In speaking with her customers, Judi McLaughlin, CMP, managing director of third-party planning giant Helms Briscoe, has found that leaders in a range of business sectors anticipate cutting meetings and jobs.
"Leaders in the automotive, financial and pharmaceutical sectors anticipate cutting back on meetings, with less spend as well as reductions in head count," McLaughlin says.
When clients eliminate meeting planning positions, it affects the third-party meeting management and destination management companies who frequently handle the ancillary aspects of meetings and conferences. McLaughlin, who previously worked at Maritz McGettigan for 18 years, has seen the impact cutbacks in programs have on third-party meeting management companies.
"It’s a trickle-down effect," McLaughlin says.

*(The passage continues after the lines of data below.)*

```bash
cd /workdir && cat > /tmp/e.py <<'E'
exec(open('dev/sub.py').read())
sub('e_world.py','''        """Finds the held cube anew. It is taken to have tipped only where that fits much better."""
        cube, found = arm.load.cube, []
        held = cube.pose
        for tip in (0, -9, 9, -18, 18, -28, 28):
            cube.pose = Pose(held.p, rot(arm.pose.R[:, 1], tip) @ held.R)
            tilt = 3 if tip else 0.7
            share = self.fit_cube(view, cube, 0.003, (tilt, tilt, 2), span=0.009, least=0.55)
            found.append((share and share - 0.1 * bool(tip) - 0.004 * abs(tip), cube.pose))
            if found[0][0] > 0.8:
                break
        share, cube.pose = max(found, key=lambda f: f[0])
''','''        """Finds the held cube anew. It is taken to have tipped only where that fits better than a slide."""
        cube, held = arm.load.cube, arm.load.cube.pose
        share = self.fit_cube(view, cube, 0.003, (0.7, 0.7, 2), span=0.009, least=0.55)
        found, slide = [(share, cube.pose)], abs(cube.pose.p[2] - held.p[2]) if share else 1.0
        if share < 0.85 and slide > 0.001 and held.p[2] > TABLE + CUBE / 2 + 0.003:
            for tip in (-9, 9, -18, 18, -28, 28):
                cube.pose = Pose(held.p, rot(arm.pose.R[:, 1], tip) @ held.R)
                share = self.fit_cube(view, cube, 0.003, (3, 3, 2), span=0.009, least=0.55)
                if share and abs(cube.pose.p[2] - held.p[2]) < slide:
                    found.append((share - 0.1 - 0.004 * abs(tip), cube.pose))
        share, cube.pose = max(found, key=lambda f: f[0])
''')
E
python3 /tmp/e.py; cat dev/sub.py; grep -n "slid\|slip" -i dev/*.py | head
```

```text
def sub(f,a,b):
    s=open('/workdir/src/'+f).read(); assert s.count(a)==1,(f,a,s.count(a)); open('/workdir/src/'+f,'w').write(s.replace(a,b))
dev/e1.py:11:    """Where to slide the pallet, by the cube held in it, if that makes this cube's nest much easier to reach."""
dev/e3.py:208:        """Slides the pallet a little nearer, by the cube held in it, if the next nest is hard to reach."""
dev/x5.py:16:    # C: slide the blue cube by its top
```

In the short-term, Conrad is not concerned that her department will eliminate any positions because of the volume of meetings and events Front Range Solutions’ marketing communications department manages.
The responses from Meetings Media’s poll seem to echo Conrad’s viewpoint. Almost 71 percent responded "no" when asked if they were concerned that their position may be eliminated if the economy does not show signs of improvement in the next three to six months.
While we may not see a significant number of layoffs in the first two quarters of 2009, it’s uncertain what will happen if the economy does not improve by the third quarter of the year. If the recession continues into the first three to six months of 2009, Westmoreland sees a freezing of programs extending into the third and fourth quarter of the year.
Be Prepared
Just like an earthquake preparedness kit, it’s a good idea to begin gathering your resources in advance if you have concerns about losing your job. Here are some things to do to create your job preparedness kit:
- Update your resume: Make certain your resume includes your most recent work experience and highlights accomplishments and achievements for each position you’ve held. Maintain your resume on your personal computer and not on your computer at work. It’s likely that your employer won’t allow you to access any files on your work computer if they lay you off.
- Revisit your references: Verify that you have current contact information for your references. In these uncertain times, some of your references could be in the same boat as you, so make sure you have an updated phone number and e-mail address. It’s also a good time to check in with your references to let them know about what’s happening with your job and your career goals.
- Protect your professional network: Store contact information about your professional network on a flash drive or make photocopies of their business cards. Don’t assume that your employer will allow you to remove the Rolodex from your desk.
- Evaluate your job search criteria: Are you flexible or rigid about your job search? Would you consider a longer commute, working for a different-size company or organization, or a position that demanded more travel? Relocation may be another option to consider. This is not always an easy decision to make, as evidenced by the fact that 70 percent of the respondents to the poll said they would not consider relocating to another part of the country. Their top three concerns were moving away from family and friends (58 percent), difficulty selling a home (46 percent) and uncertainty if a spouse or partner could find work in a new location (39 percent).
- Stay current with job trends: Keep abreast of what’s happening with new and expanding industries. Economists anticipate job growth in the following areas: construction (roads and highways); healthcare, medical and biotechnology; and renewable energy (wind, geothermal, solar and hydropower).